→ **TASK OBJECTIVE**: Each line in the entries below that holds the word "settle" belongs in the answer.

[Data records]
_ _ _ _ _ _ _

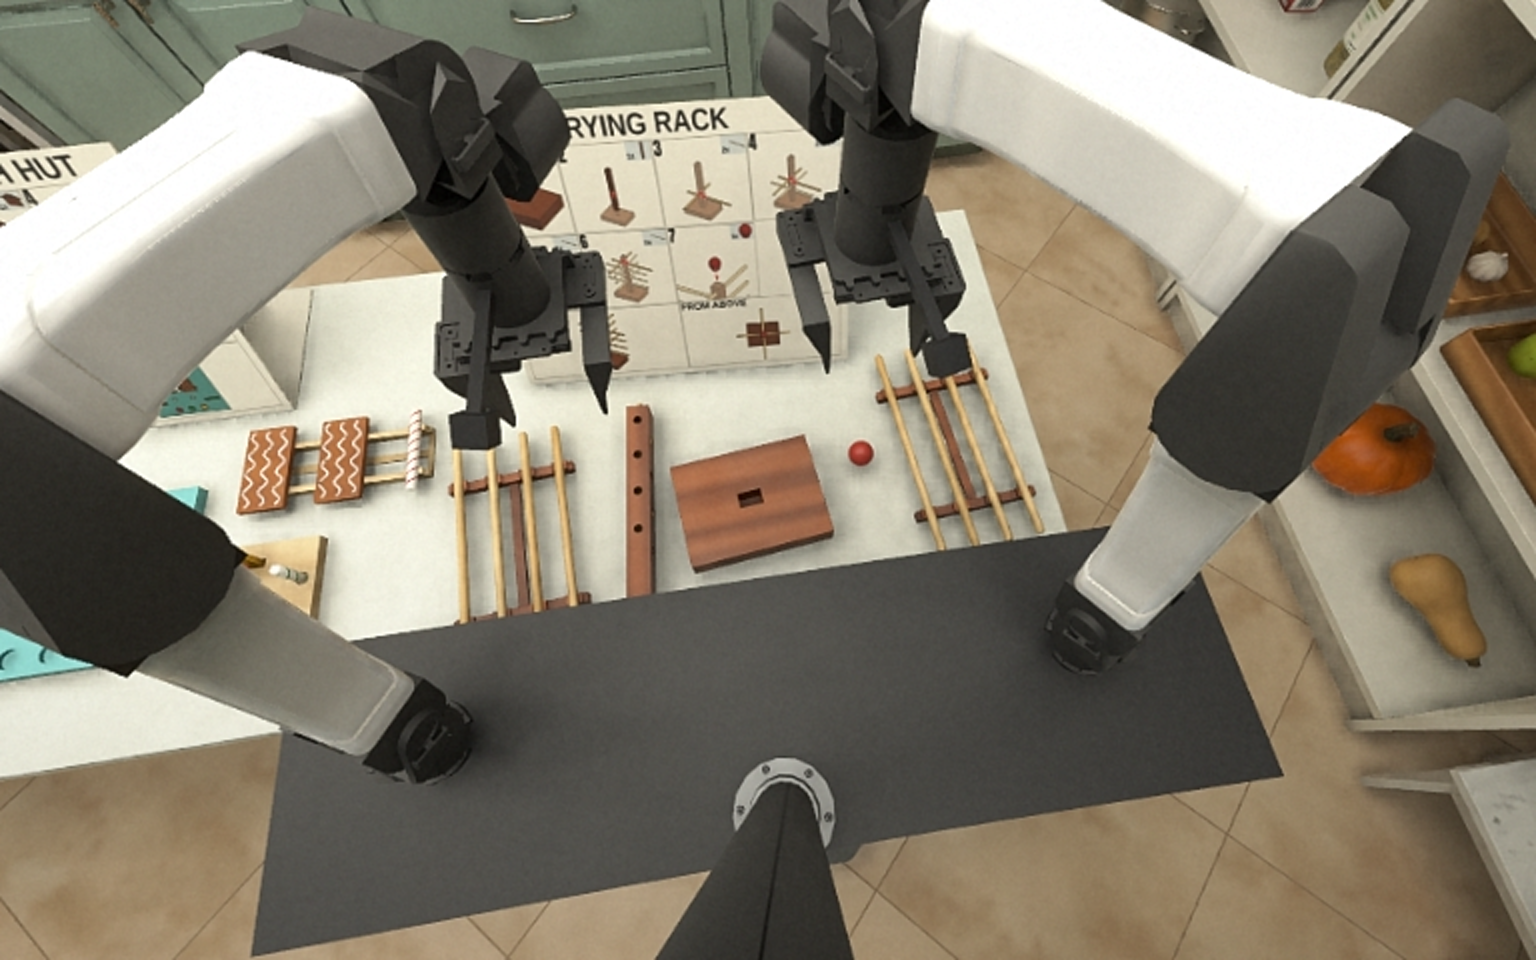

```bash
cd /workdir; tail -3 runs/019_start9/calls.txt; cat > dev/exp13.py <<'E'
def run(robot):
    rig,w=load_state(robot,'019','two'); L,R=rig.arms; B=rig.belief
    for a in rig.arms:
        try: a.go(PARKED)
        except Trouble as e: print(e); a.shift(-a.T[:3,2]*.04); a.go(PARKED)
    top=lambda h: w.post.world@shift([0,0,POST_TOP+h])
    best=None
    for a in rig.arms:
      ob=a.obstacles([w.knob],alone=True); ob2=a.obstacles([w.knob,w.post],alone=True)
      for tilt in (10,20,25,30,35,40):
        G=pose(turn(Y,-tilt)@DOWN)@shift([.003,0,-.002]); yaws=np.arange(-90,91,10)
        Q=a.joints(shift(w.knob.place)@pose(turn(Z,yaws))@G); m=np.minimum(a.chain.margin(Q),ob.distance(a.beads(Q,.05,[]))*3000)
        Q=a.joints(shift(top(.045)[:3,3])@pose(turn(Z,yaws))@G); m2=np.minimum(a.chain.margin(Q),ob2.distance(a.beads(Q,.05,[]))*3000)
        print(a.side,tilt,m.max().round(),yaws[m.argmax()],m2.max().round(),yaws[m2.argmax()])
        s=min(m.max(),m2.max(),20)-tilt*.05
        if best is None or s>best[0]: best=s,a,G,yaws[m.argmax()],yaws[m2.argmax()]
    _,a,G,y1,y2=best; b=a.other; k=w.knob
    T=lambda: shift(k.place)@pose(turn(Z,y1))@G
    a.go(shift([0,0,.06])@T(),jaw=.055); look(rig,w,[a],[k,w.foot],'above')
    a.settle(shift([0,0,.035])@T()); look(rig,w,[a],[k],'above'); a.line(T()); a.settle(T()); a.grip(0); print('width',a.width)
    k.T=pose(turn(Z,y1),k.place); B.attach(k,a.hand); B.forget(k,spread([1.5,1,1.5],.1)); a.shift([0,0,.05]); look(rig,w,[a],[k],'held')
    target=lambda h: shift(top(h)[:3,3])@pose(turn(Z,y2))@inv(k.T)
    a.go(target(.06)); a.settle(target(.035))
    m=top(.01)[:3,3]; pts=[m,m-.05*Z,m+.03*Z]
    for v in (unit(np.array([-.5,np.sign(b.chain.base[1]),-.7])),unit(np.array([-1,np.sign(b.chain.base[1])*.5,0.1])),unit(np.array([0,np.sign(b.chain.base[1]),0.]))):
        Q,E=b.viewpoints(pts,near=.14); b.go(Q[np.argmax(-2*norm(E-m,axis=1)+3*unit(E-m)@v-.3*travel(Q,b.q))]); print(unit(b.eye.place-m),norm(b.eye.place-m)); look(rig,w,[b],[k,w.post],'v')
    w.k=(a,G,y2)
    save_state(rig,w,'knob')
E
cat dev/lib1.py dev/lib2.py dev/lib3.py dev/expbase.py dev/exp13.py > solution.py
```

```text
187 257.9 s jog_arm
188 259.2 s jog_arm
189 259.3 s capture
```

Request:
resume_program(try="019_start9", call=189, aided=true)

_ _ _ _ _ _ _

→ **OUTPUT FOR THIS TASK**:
    a.settle(shift([0,0,.035])@T()); look(rig,w,[a],[k],'above'); a.line(T()); a.settle(T()); a.grip(0); print('width',a.width)
    a.go(target(.06)); a.settle(target(.035))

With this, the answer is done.